Gericht: Oberlandesgericht Hamm
Urteil verkündet am 23.11.2004
Aktenzeichen: 9 U 203/03
Rechtsgebiete: BGB, ZPO


Vorschriften:

BGB § 823 Abs. 1
BGB § 842
BGB § 254 Abs. 2
ZPO § 287
1.

Die Kausalität eines Unfalls für einen Erwerbsschaden durch bisher gescheiterte Wiedereingliederungs in das Erwerbsleben kann zu verneinen sein, wenn die Lage des Arbeitsmarktes eine gesundheitlich mögliche und zumutbare Arbeitsaufnahme verhindert (Differenzierung zu BGH VersR. 1991, 703).

2.

Zwar trägt der Schädiger grundsätzlich die Beweislast dafür, dass der Geschädigte zur Verwertung der ihm verbliebenen Arbeitskraft das ihm Zumutbare getan hat; jedoch hat der Geschädigte im Rahmen seiner prozessualen Mitwirkungspflicht darzulegen, was er zur Erlangung einer ihm zumutbaren Arbeitsstelle unternommen hat.


Tenor:

Die Berufung der Beklagten gegen das am 1. Oktober 2003 verkündete Urteil der 4. Zivilkammer des Landgerichts Bochum wird mit der Maßgabe zurückgewiesen, dass von dem ausgeurteilten Betrag folgende Einzelbeträge an die Stadt Bochum zu zahlen sind:

- für Dezember 2002 ein Betrag von 786,51 Euro zuzüglich Krankenversicherungsbeitrag von 95,98 Euro,

- für Januar 2003 ein Betrag von 839,25 Euro zuzüglich Krankenversicherungsbeitrag von 111,86 Euro,

- für Februar 2003 ein Betrag von 839,25 Euro zuzüglich Krankenversicherungsbeitrag von 111,86 Euro,

- für März 2003 ein Betrag von 839,25 Euro zuzüglich Krankenversicherungsbeitrag von 119,51 Euro,

- für April 2003 ein Betrag von 839,25 Euro zuzüglich Krankenversicherungsbeitrag von 114,41 Euro,

- für Mai 2003 ein Betrag von 839,25 Euro zuzüglich Krankenversicherungsbeitrag von 114,41 Euro.

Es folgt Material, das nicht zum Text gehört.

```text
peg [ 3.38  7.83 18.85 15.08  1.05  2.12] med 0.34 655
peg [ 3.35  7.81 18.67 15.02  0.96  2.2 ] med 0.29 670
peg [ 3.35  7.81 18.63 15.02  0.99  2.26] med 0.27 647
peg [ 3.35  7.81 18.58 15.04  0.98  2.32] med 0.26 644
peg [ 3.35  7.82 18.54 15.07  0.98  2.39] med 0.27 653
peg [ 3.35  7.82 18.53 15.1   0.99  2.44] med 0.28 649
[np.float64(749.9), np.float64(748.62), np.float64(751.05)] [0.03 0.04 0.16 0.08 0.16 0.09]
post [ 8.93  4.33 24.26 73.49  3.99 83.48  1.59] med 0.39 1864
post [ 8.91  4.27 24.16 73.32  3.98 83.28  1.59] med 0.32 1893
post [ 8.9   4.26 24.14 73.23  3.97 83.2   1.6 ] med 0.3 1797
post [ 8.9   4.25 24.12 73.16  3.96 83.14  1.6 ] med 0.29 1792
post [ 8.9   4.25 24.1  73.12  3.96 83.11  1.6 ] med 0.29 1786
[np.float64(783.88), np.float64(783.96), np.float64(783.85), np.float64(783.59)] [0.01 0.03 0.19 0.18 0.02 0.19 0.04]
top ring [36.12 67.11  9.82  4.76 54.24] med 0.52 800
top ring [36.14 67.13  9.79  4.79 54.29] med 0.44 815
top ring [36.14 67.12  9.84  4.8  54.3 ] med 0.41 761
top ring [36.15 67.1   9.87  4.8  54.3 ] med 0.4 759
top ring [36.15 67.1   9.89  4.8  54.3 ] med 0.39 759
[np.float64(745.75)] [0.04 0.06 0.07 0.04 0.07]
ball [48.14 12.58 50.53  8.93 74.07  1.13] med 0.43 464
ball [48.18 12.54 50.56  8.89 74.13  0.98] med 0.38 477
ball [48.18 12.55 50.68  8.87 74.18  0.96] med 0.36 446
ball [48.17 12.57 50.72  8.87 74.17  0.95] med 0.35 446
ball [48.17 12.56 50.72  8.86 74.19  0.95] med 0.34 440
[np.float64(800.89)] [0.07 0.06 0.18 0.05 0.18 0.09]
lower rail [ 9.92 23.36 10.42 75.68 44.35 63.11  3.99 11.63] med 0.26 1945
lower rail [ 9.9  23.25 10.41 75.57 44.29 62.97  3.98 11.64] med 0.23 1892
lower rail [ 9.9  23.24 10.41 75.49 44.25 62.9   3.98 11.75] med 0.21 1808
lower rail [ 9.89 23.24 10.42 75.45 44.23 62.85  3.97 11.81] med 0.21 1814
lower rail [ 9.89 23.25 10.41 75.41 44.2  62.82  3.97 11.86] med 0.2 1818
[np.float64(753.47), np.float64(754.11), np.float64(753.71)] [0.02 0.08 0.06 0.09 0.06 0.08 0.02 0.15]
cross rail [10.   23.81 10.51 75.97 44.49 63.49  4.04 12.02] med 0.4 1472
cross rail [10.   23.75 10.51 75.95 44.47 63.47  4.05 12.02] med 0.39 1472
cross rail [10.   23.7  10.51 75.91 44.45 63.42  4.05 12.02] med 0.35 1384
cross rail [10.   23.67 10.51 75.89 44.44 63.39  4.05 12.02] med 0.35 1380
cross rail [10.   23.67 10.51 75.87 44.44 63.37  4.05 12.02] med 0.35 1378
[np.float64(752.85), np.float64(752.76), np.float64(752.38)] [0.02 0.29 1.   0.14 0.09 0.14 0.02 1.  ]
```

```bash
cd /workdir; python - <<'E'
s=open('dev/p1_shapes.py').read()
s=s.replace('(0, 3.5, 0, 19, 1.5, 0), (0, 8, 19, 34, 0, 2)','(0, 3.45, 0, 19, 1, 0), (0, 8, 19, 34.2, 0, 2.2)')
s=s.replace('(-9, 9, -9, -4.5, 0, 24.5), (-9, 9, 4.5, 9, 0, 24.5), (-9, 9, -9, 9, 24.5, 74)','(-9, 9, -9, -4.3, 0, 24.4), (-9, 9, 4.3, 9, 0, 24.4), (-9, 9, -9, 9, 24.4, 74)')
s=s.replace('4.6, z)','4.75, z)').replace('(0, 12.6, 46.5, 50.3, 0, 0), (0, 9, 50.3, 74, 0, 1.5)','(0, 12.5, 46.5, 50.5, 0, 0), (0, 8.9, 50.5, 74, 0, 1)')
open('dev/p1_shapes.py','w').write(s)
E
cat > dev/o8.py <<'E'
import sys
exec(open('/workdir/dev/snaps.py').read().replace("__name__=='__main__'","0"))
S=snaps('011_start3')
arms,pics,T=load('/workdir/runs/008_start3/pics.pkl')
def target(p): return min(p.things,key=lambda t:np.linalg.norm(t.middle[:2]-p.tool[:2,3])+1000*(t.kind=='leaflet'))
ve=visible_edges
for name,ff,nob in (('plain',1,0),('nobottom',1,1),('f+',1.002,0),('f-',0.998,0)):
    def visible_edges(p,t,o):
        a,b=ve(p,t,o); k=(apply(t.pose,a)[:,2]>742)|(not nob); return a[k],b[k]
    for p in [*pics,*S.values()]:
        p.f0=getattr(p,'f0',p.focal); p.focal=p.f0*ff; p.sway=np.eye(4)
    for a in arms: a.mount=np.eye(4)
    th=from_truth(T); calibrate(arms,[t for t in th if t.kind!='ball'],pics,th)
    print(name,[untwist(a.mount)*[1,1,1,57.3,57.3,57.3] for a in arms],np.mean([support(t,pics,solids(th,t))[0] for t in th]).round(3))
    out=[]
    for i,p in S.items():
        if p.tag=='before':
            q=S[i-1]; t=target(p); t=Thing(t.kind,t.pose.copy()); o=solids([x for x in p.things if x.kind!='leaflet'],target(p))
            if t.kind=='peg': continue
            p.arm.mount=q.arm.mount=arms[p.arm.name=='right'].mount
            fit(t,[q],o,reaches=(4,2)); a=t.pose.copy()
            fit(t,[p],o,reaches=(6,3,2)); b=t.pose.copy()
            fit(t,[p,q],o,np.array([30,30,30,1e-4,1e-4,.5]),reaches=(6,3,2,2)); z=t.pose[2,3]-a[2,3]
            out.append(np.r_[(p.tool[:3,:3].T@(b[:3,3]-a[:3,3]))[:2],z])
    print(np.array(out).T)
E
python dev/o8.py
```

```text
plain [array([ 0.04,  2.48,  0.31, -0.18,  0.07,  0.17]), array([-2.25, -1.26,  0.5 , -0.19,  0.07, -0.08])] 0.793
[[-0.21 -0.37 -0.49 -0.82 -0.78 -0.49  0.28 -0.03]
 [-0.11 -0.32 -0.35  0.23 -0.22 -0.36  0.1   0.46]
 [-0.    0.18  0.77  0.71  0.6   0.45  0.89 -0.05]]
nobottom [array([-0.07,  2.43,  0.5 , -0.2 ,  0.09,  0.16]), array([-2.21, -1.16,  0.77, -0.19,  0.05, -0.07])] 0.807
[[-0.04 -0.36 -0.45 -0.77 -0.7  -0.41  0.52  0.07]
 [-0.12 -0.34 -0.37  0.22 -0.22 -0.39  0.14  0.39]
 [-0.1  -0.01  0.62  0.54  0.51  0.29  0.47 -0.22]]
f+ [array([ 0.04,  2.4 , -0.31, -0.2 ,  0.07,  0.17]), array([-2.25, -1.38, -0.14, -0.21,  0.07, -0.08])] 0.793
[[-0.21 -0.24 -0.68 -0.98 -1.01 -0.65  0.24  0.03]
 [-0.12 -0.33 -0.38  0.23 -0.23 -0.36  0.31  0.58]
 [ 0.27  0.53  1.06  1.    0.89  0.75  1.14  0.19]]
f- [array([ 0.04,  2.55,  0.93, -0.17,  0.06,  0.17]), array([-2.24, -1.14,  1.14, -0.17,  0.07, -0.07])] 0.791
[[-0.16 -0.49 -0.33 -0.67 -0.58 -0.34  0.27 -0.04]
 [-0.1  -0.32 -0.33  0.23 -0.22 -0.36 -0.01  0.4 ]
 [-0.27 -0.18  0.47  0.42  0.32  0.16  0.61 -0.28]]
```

Die Kosten des Berufungsverfahrens werden der Beklagten auferlegt.

Das Urteil ist vorläufig vollstreckbar.

Die Beklagte darf die Zwangsvollstreckung des Klägers gegen Sicherheitsleistung in Höhe von 110 % des beizutreibenden Betrages abwenden, wenn nicht der Kläger seinerseits vor der Vollstreckung Sicherheit in gleicher Höhe leistet.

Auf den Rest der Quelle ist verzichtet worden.